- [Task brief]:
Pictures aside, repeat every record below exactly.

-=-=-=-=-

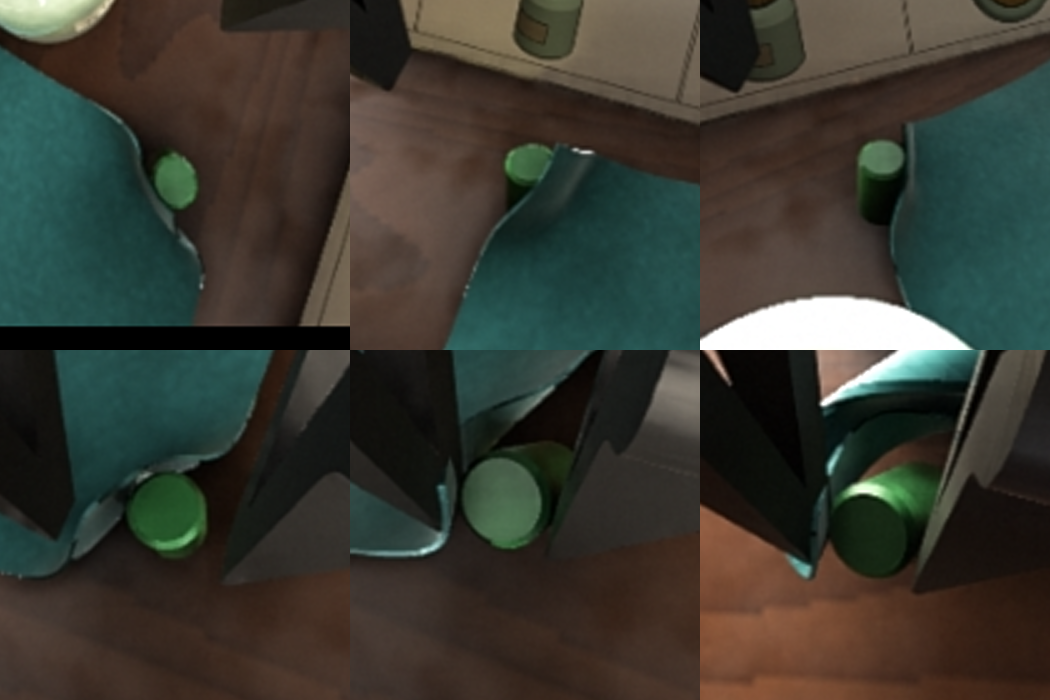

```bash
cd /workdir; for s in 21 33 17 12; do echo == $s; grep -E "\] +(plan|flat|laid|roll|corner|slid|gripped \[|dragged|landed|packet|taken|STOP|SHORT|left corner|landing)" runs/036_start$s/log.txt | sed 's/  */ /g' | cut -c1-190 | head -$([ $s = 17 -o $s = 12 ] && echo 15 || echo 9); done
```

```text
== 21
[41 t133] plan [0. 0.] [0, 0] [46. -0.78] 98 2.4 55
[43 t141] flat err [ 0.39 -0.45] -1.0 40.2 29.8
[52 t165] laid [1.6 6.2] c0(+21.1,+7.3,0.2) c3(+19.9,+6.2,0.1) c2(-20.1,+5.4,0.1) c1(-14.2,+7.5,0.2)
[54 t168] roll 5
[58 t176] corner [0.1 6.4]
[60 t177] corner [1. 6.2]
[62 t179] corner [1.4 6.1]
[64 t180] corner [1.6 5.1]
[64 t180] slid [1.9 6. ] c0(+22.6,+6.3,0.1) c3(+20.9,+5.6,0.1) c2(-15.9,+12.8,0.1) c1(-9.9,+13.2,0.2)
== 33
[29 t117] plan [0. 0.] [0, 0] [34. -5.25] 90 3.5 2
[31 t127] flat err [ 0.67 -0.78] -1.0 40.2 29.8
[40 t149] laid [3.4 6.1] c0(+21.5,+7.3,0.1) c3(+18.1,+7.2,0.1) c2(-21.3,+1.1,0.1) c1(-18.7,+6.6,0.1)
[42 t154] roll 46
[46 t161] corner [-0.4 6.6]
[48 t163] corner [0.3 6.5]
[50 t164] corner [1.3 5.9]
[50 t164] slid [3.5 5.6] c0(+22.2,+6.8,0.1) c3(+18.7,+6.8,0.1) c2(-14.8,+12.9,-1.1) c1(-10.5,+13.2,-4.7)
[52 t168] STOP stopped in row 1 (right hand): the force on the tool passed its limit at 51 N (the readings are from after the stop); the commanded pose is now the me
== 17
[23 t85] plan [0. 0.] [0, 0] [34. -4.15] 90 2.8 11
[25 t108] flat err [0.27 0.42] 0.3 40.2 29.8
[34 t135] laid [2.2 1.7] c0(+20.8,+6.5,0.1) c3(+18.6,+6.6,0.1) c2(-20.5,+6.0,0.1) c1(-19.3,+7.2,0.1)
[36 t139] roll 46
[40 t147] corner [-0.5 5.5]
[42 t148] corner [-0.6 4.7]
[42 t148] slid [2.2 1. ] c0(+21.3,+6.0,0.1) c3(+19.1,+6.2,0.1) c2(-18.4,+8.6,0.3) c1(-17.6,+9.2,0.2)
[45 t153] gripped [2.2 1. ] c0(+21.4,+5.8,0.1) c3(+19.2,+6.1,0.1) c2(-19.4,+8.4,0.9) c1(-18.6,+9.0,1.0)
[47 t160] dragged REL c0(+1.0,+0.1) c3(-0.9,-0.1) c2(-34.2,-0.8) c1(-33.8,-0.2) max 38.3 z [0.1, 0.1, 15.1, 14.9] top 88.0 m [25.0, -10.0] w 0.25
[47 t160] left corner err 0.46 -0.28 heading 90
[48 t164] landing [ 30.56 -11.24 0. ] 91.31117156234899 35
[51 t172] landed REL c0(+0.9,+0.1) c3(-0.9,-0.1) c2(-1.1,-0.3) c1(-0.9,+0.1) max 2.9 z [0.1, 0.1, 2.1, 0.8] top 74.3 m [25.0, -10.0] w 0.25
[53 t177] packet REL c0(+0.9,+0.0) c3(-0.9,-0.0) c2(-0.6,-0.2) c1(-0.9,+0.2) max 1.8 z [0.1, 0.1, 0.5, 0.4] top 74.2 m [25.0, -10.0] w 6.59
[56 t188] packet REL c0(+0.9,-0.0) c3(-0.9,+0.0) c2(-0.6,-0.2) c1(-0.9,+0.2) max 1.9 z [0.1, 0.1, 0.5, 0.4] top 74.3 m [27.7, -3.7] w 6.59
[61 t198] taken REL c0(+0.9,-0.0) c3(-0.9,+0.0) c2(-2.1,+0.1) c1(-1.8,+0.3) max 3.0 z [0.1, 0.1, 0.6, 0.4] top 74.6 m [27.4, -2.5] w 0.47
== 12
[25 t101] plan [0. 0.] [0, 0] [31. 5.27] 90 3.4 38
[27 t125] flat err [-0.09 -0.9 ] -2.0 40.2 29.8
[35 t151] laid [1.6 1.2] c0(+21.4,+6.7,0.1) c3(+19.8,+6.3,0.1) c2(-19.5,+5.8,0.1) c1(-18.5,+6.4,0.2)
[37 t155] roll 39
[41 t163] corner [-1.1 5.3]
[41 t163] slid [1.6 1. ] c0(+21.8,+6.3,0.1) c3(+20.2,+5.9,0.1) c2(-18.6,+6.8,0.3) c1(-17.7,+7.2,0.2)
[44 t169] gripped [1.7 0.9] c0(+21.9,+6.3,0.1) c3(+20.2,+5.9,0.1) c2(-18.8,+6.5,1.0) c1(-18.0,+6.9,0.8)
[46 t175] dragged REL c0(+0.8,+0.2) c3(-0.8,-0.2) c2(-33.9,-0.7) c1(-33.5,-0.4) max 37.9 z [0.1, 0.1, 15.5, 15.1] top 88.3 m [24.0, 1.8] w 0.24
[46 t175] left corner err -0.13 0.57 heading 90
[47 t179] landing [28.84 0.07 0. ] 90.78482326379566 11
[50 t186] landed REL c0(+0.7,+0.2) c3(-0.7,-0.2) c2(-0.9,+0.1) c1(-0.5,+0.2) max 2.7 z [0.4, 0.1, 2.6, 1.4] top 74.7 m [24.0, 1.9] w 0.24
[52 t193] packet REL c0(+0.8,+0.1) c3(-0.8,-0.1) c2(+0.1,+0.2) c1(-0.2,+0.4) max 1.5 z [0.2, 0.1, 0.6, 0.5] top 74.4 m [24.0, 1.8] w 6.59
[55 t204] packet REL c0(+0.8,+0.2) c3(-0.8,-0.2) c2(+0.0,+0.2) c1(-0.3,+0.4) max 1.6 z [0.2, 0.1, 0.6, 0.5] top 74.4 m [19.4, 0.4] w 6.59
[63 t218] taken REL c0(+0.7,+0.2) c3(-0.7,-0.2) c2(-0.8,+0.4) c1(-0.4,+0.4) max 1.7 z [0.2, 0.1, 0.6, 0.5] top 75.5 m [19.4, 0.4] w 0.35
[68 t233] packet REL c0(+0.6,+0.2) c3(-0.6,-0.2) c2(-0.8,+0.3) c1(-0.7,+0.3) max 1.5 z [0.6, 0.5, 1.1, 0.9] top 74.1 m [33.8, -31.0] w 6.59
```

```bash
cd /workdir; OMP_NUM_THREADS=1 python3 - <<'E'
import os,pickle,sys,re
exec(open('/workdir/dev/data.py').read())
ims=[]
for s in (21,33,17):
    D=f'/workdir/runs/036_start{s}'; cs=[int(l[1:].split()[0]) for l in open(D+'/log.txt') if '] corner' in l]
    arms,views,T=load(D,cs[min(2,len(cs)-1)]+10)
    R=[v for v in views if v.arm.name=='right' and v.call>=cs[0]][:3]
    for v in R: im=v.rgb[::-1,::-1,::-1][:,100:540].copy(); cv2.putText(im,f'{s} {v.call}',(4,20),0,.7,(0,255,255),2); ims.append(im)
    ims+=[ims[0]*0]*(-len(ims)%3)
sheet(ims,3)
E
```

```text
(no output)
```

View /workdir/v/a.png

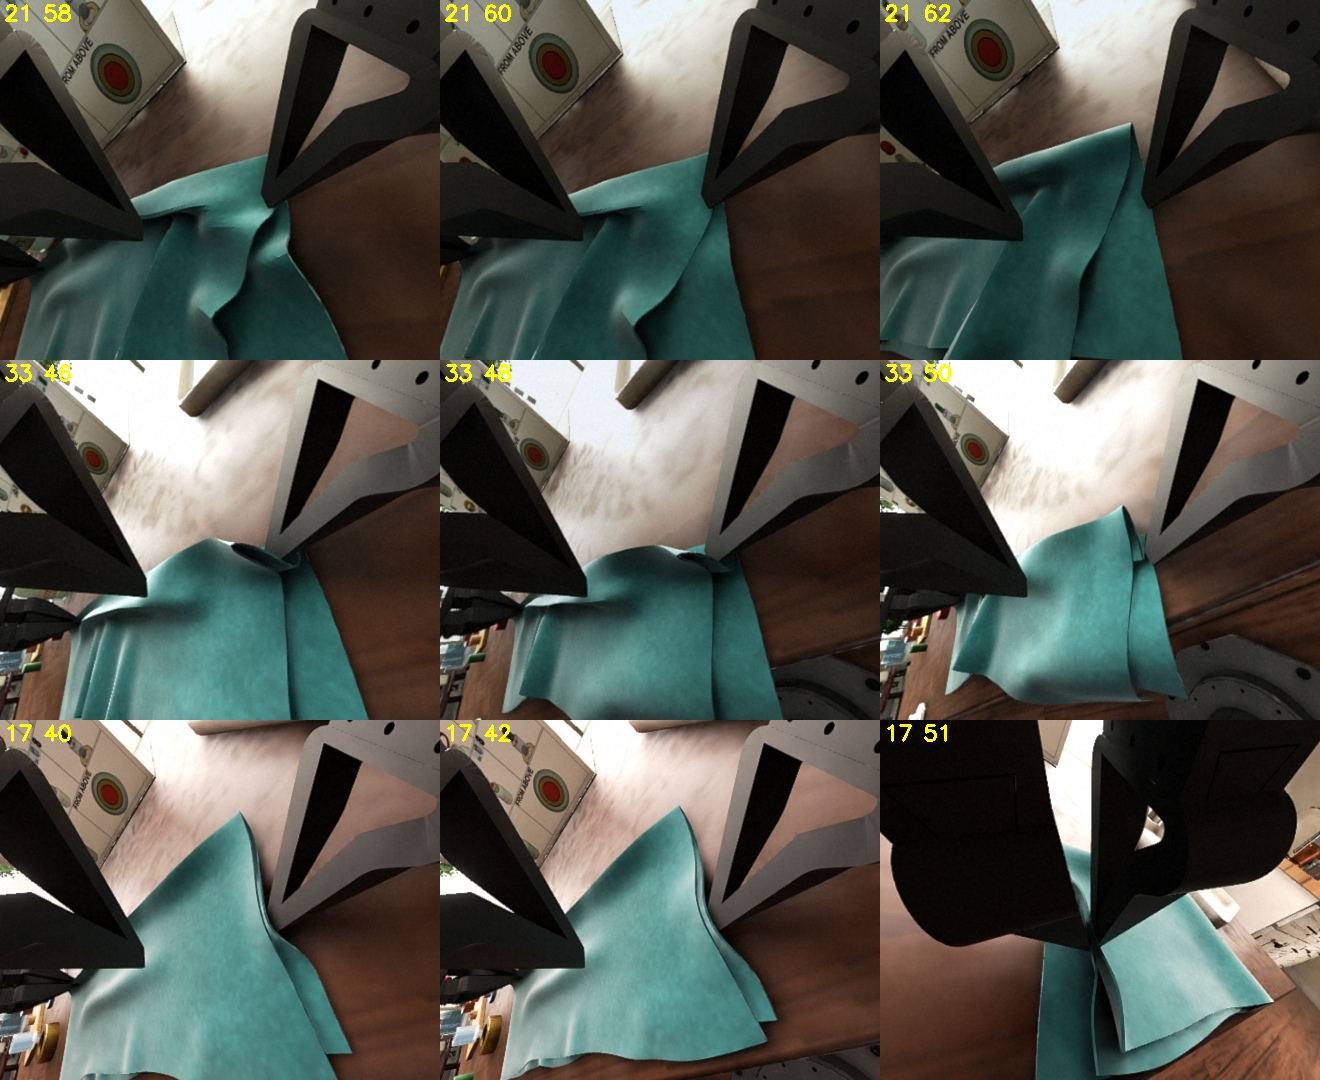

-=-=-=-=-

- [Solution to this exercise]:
```bash
cd /workdir; for s in 21 33 17 12; do echo == $s; grep -E "\] +(plan|flat|laid|roll|corner|slid|gripped \[|dragged|landed|packet|taken|STOP|SHORT|left corner|landing)" runs/036_start$s/log.txt | sed 's/  */ /g' | cut -c1-190 | head -$([ $s = 17 -o $s = 12 ] && echo 15 || echo 9); done
```

```text
== 21
[41 t133] plan [0. 0.] [0, 0] [46. -0.78] 98 2.4 55
[43 t141] flat err [ 0.39 -0.45] -1.0 40.2 29.8
[52 t165] laid [1.6 6.2] c0(+21.1,+7.3,0.2) c3(+19.9,+6.2,0.1) c2(-20.1,+5.4,0.1) c1(-14.2,+7.5,0.2)
[54 t168] roll 5
[58 t176] corner [0.1 6.4]
[60 t177] corner [1. 6.2]
[62 t179] corner [1.4 6.1]
[64 t180] corner [1.6 5.1]
[64 t180] slid [1.9 6. ] c0(+22.6,+6.3,0.1) c3(+20.9,+5.6,0.1) c2(-15.9,+12.8,0.1) c1(-9.9,+13.2,0.2)
== 33
[29 t117] plan [0. 0.] [0, 0] [34. -5.25] 90 3.5 2
[31 t127] flat err [ 0.67 -0.78] -1.0 40.2 29.8
[40 t149] laid [3.4 6.1] c0(+21.5,+7.3,0.1) c3(+18.1,+7.2,0.1) c2(-21.3,+1.1,0.1) c1(-18.7,+6.6,0.1)
[42 t154] roll 46
[46 t161] corner [-0.4 6.6]
[48 t163] corner [0.3 6.5]
[50 t164] corner [1.3 5.9]
[50 t164] slid [3.5 5.6] c0(+22.2,+6.8,0.1) c3(+18.7,+6.8,0.1) c2(-14.8,+12.9,-1.1) c1(-10.5,+13.2,-4.7)
[52 t168] STOP stopped in row 1 (right hand): the force on the tool passed its limit at 51 N (the readings are from after the stop); the commanded pose is now the me
== 17
[23 t85] plan [0. 0.] [0, 0] [34. -4.15] 90 2.8 11
[25 t108] flat err [0.27 0.42] 0.3 40.2 29.8
[34 t135] laid [2.2 1.7] c0(+20.8,+6.5,0.1) c3(+18.6,+6.6,0.1) c2(-20.5,+6.0,0.1) c1(-19.3,+7.2,0.1)
[36 t139] roll 46
[40 t147] corner [-0.5 5.5]
[42 t148] corner [-0.6 4.7]
[42 t148] slid [2.2 1. ] c0(+21.3,+6.0,0.1) c3(+19.1,+6.2,0.1) c2(-18.4,+8.6,0.3) c1(-17.6,+9.2,0.2)
[45 t153] gripped [2.2 1. ] c0(+21.4,+5.8,0.1) c3(+19.2,+6.1,0.1) c2(-19.4,+8.4,0.9) c1(-18.6,+9.0,1.0)
[47 t160] dragged REL c0(+1.0,+0.1) c3(-0.9,-0.1) c2(-34.2,-0.8) c1(-33.8,-0.2) max 38.3 z [0.1, 0.1, 15.1, 14.9] top 88.0 m [25.0, -10.0] w 0.25
[47 t160] left corner err 0.46 -0.28 heading 90
[48 t164] landing [ 30.56 -11.24 0. ] 91.31117156234899 35
[51 t172] landed REL c0(+0.9,+0.1) c3(-0.9,-0.1) c2(-1.1,-0.3) c1(-0.9,+0.1) max 2.9 z [0.1, 0.1, 2.1, 0.8] top 74.3 m [25.0, -10.0] w 0.25
[53 t177] packet REL c0(+0.9,+0.0) c3(-0.9,-0.0) c2(-0.6,-0.2) c1(-0.9,+0.2) max 1.8 z [0.1, 0.1, 0.5, 0.4] top 74.2 m [25.0, -10.0] w 6.59
[56 t188] packet REL c0(+0.9,-0.0) c3(-0.9,+0.0) c2(-0.6,-0.2) c1(-0.9,+0.2) max 1.9 z [0.1, 0.1, 0.5, 0.4] top 74.3 m [27.7, -3.7] w 6.59
[61 t198] taken REL c0(+0.9,-0.0) c3(-0.9,+0.0) c2(-2.1,+0.1) c1(-1.8,+0.3) max 3.0 z [0.1, 0.1, 0.6, 0.4] top 74.6 m [27.4, -2.5] w 0.47
== 12
[25 t101] plan [0. 0.] [0, 0] [31. 5.27] 90 3.4 38
[27 t125] flat err [-0.09 -0.9 ] -2.0 40.2 29.8
[35 t151] laid [1.6 1.2] c0(+21.4,+6.7,0.1) c3(+19.8,+6.3,0.1) c2(-19.5,+5.8,0.1) c1(-18.5,+6.4,0.2)
[37 t155] roll 39
[41 t163] corner [-1.1 5.3]
[41 t163] slid [1.6 1. ] c0(+21.8,+6.3,0.1) c3(+20.2,+5.9,0.1) c2(-18.6,+6.8,0.3) c1(-17.7,+7.2,0.2)
[44 t169] gripped [1.7 0.9] c0(+21.9,+6.3,0.1) c3(+20.2,+5.9,0.1) c2(-18.8,+6.5,1.0) c1(-18.0,+6.9,0.8)
[46 t175] dragged REL c0(+0.8,+0.2) c3(-0.8,-0.2) c2(-33.9,-0.7) c1(-33.5,-0.4) max 37.9 z [0.1, 0.1, 15.5, 15.1] top 88.3 m [24.0, 1.8] w 0.24
[46 t175] left corner err -0.13 0.57 heading 90
[47 t179] landing [28.84 0.07 0. ] 90.78482326379566 11
[50 t186] landed REL c0(+0.7,+0.2) c3(-0.7,-0.2) c2(-0.9,+0.1) c1(-0.5,+0.2) max 2.7 z [0.4, 0.1, 2.6, 1.4] top 74.7 m [24.0, 1.9] w 0.24
[52 t193] packet REL c0(+0.8,+0.1) c3(-0.8,-0.1) c2(+0.1,+0.2) c1(-0.2,+0.4) max 1.5 z [0.2, 0.1, 0.6, 0.5] top 74.4 m [24.0, 1.8] w 6.59
[55 t204] packet REL c0(+0.8,+0.2) c3(-0.8,-0.2) c2(+0.0,+0.2) c1(-0.3,+0.4) max 1.6 z [0.2, 0.1, 0.6, 0.5] top 74.4 m [19.4, 0.4] w 6.59
[63 t218] taken REL c0(+0.7,+0.2) c3(-0.7,-0.2) c2(-0.8,+0.4) c1(-0.4,+0.4) max 1.7 z [0.2, 0.1, 0.6, 0.5] top 75.5 m [19.4, 0.4] w 0.35
[68 t233] packet REL c0(+0.6,+0.2) c3(-0.6,-0.2) c2(-0.8,+0.3) c1(-0.7,+0.3) max 1.5 z [0.6, 0.5, 1.1, 0.9] top 74.1 m [33.8, -31.0] w 6.59
```

```bash
cd /workdir; OMP_NUM_THREADS=1 python3 - <<'E'
import os,pickle,sys,re
exec(open('/workdir/dev/data.py').read())
ims=[]
for s in (21,33,17):
    D=f'/workdir/runs/036_start{s}'; cs=[int(l[1:].split()[0]) for l in open(D+'/log.txt') if '] corner' in l]
    arms,views,T=load(D,cs[min(2,len(cs)-1)]+10)
    R=[v for v in views if v.arm.name=='right' and v.call>=cs[0]][:3]
    for v in R: im=v.rgb[::-1,::-1,::-1][:,100:540].copy(); cv2.putText(im,f'{s} {v.call}',(4,20),0,.7,(0,255,255),2); ims.append(im)
    ims+=[ims[0]*0]*(-len(ims)%3)
sheet(ims,3)
E
```

```text
(no output)
```

View /workdir/v/a.png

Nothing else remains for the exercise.